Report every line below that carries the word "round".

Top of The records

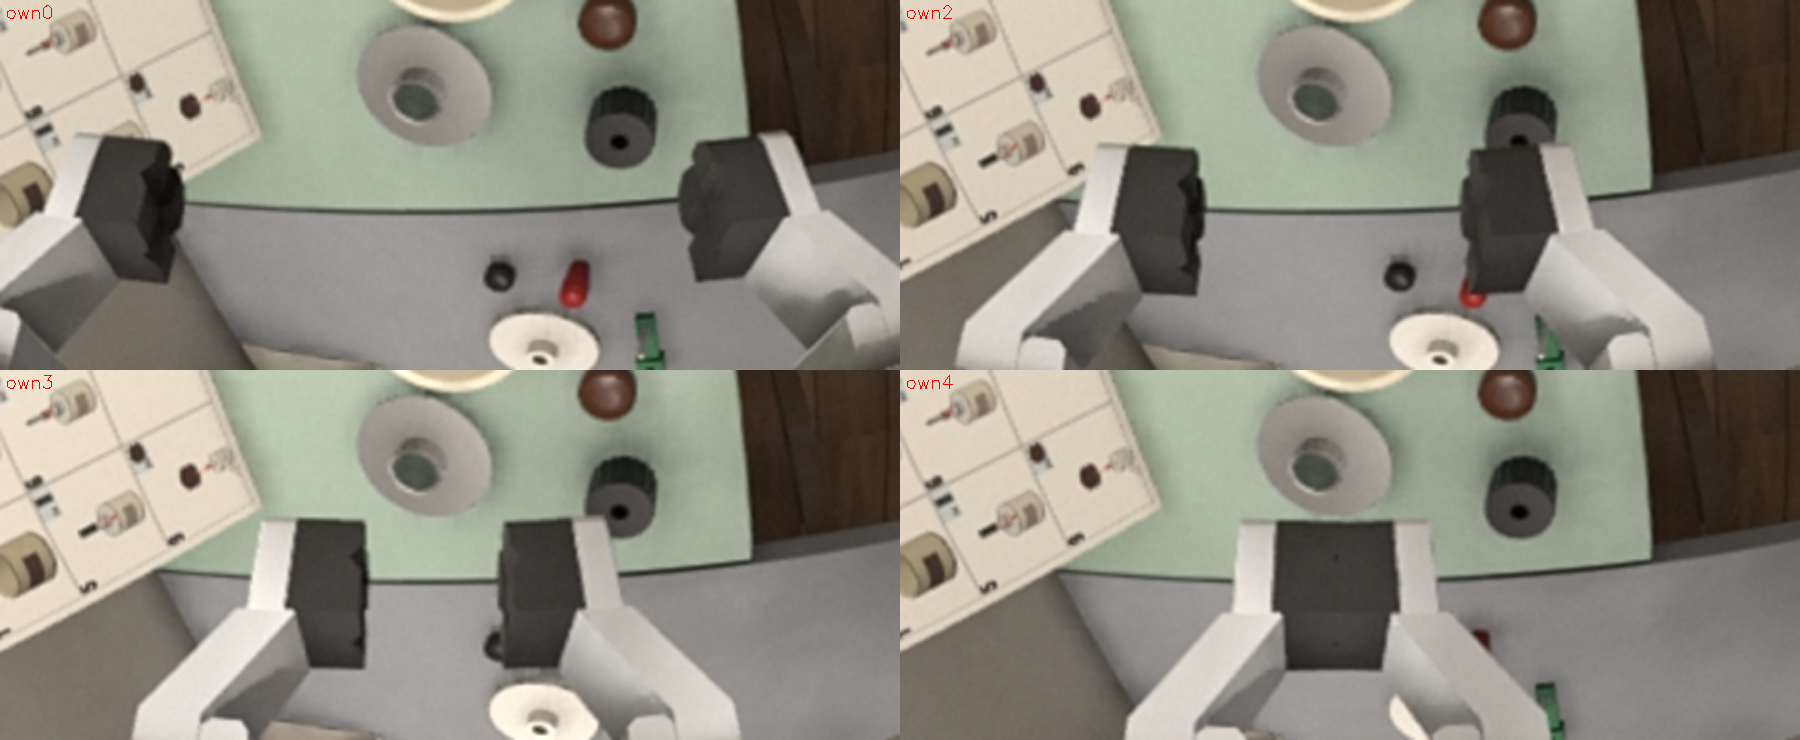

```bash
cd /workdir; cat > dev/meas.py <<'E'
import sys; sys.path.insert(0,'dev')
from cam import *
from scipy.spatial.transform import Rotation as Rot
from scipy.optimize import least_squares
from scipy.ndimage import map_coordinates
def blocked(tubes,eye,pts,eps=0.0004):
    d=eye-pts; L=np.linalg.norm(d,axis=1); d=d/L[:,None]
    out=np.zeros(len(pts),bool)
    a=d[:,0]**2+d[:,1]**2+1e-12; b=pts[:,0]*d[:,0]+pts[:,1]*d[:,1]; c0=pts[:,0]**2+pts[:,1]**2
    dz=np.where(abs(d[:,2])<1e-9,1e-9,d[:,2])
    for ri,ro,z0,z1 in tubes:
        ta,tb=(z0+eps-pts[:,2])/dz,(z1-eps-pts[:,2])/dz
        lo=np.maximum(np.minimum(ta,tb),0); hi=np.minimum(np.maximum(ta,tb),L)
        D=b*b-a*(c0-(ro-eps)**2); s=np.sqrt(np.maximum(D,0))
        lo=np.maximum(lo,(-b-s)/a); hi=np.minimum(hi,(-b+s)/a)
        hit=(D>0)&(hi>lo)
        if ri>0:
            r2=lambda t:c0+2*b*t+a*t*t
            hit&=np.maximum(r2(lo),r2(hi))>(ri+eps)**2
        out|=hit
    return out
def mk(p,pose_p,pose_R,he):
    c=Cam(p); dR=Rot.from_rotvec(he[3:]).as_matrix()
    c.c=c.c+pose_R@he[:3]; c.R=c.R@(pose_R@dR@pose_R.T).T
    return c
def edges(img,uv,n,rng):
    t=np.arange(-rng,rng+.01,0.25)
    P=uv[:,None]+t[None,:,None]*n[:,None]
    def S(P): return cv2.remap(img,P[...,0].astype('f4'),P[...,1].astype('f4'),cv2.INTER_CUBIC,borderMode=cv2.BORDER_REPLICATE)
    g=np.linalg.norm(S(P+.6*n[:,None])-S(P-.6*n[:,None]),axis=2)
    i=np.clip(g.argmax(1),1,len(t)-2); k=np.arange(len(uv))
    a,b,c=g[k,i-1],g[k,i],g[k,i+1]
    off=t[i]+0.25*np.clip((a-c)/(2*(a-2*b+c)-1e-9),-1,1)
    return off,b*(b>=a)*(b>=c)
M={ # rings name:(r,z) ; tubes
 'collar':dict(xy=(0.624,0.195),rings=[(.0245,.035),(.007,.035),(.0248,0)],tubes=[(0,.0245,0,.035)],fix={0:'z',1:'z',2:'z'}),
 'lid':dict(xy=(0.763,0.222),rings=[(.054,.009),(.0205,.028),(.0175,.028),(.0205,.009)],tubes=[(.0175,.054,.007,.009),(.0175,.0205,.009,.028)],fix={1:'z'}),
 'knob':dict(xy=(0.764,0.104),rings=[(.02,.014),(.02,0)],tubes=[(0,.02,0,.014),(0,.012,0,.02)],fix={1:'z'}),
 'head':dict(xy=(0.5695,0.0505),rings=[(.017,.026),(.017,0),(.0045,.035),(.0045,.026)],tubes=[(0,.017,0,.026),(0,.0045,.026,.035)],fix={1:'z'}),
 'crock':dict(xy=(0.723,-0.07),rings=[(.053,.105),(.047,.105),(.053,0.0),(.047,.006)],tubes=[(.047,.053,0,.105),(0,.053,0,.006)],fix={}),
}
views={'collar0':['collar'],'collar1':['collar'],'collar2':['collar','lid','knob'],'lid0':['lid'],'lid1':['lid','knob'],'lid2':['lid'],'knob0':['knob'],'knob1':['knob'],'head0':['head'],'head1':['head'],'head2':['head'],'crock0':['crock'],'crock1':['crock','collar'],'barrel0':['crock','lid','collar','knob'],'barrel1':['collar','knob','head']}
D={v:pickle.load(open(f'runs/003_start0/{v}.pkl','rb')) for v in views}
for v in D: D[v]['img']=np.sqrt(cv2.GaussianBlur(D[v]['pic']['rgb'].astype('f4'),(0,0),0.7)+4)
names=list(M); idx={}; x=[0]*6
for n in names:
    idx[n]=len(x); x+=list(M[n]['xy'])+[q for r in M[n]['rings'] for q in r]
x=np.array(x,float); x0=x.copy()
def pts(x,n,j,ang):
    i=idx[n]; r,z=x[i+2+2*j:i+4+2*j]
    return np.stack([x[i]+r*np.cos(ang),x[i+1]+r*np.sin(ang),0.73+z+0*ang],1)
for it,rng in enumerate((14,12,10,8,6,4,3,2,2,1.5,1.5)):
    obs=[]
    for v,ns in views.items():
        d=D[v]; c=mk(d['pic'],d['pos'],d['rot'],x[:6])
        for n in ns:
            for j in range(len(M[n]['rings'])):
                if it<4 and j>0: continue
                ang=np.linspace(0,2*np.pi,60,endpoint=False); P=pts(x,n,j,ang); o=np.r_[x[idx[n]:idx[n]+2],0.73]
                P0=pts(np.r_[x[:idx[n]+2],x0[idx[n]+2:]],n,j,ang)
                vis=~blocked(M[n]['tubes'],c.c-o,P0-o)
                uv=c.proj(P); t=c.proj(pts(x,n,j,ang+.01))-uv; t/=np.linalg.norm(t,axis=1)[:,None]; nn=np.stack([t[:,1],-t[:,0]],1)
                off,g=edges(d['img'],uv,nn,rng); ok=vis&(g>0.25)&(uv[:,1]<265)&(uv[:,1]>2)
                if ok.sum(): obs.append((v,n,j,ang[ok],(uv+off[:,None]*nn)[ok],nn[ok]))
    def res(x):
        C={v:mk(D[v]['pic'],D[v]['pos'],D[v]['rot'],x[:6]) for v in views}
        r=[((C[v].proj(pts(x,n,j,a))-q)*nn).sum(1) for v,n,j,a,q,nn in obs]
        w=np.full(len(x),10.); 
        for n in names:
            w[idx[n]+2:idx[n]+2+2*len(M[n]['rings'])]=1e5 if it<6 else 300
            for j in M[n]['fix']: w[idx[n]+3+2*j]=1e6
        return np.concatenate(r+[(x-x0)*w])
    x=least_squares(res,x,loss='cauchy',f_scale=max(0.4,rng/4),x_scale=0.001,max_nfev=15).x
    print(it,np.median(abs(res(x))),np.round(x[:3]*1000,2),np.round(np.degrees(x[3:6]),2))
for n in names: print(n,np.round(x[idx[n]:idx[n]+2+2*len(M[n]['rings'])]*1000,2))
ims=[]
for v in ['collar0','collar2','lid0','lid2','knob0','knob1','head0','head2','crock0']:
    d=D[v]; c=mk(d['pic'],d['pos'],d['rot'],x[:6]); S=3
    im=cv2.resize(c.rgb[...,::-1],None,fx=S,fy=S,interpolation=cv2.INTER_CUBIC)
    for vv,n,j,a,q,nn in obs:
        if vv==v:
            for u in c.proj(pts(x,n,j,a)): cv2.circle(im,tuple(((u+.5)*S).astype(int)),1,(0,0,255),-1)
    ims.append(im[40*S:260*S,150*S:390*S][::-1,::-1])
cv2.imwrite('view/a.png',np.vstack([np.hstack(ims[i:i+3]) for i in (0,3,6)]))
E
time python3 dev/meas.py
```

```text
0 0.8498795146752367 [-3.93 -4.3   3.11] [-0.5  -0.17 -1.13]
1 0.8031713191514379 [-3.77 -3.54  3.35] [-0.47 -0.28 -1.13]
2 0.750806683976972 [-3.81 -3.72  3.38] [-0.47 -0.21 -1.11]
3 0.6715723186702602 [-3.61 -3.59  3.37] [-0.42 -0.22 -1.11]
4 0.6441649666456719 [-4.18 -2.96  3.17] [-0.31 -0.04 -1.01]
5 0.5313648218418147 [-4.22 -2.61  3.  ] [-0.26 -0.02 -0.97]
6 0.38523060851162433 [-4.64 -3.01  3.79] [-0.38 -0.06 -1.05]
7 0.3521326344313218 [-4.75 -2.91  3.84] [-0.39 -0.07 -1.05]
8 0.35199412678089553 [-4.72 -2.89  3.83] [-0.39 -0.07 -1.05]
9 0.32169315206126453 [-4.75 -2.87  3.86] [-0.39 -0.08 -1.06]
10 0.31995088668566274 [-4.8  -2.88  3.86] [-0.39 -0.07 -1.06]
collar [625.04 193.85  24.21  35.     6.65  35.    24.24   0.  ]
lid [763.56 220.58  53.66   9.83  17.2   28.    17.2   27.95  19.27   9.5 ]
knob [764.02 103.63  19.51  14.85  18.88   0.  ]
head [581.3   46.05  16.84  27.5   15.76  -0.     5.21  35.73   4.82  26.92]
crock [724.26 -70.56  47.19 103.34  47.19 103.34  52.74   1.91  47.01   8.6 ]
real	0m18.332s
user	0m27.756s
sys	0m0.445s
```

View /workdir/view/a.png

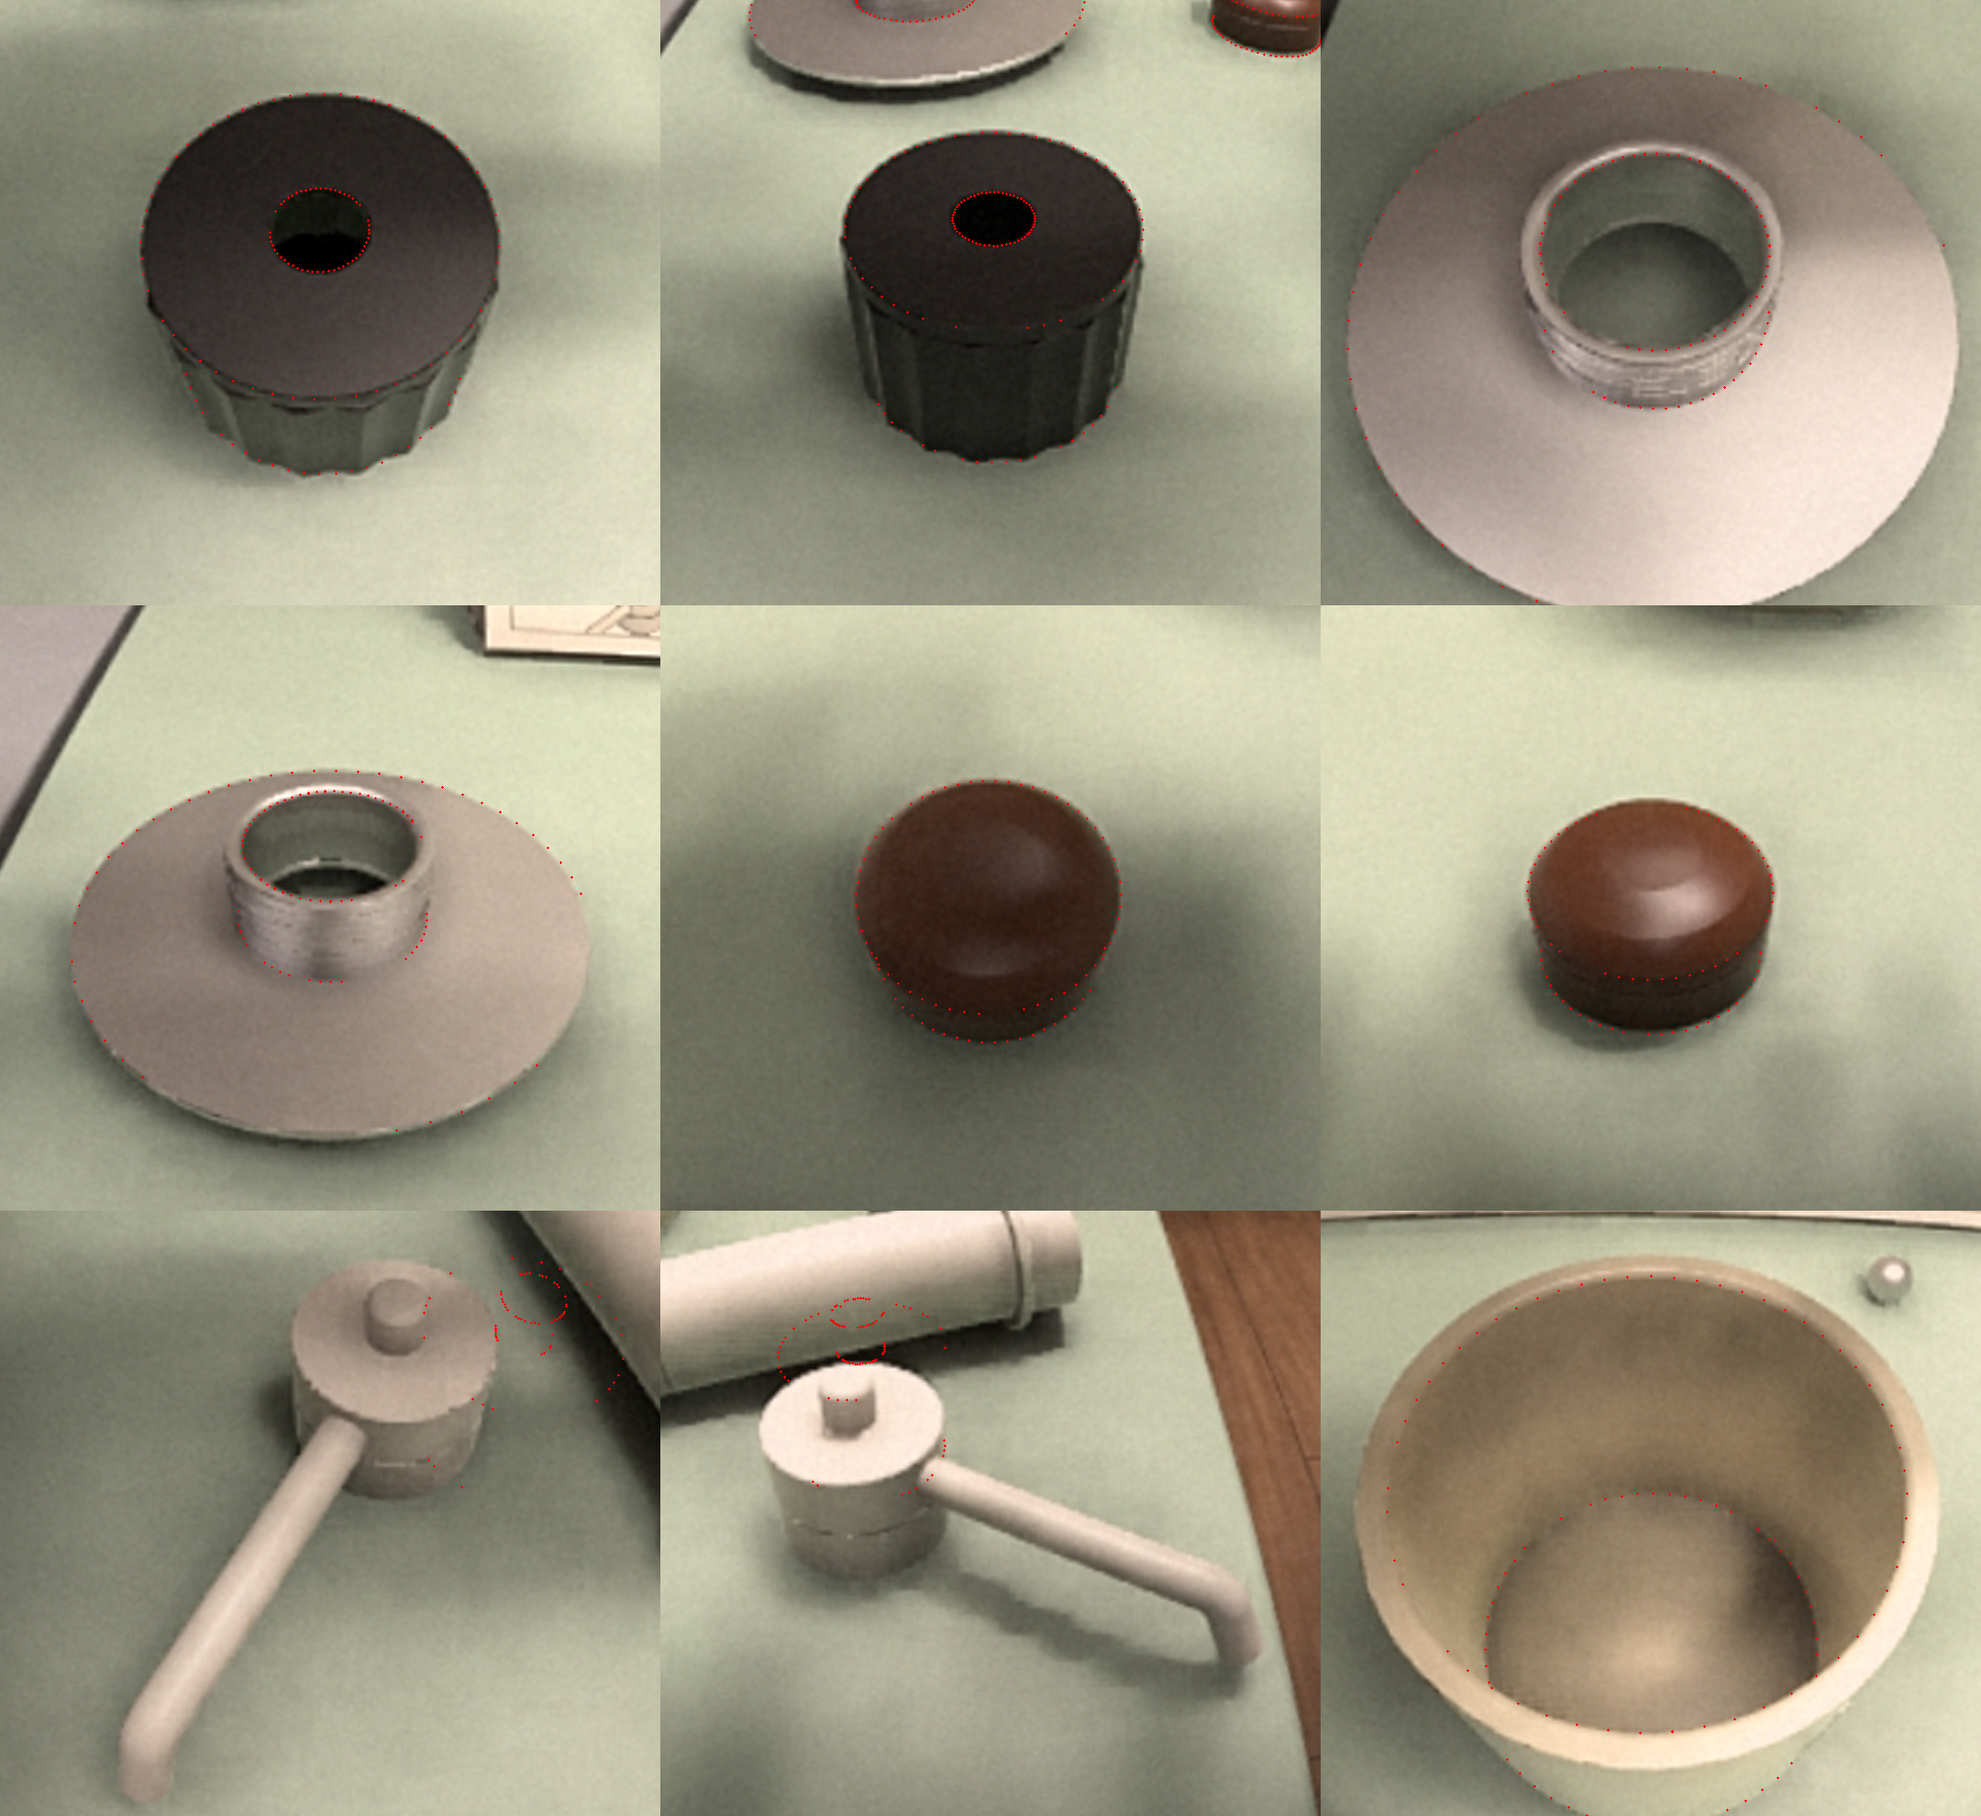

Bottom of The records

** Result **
    print(it,np.median(abs(res(x))),np.round(x[:3]*1000,2),np.round(np.degrees(x[3:6]),2))
for n in names: print(n,np.round(x[idx[n]:idx[n]+2+2*len(M[n]['rings'])]*1000,2))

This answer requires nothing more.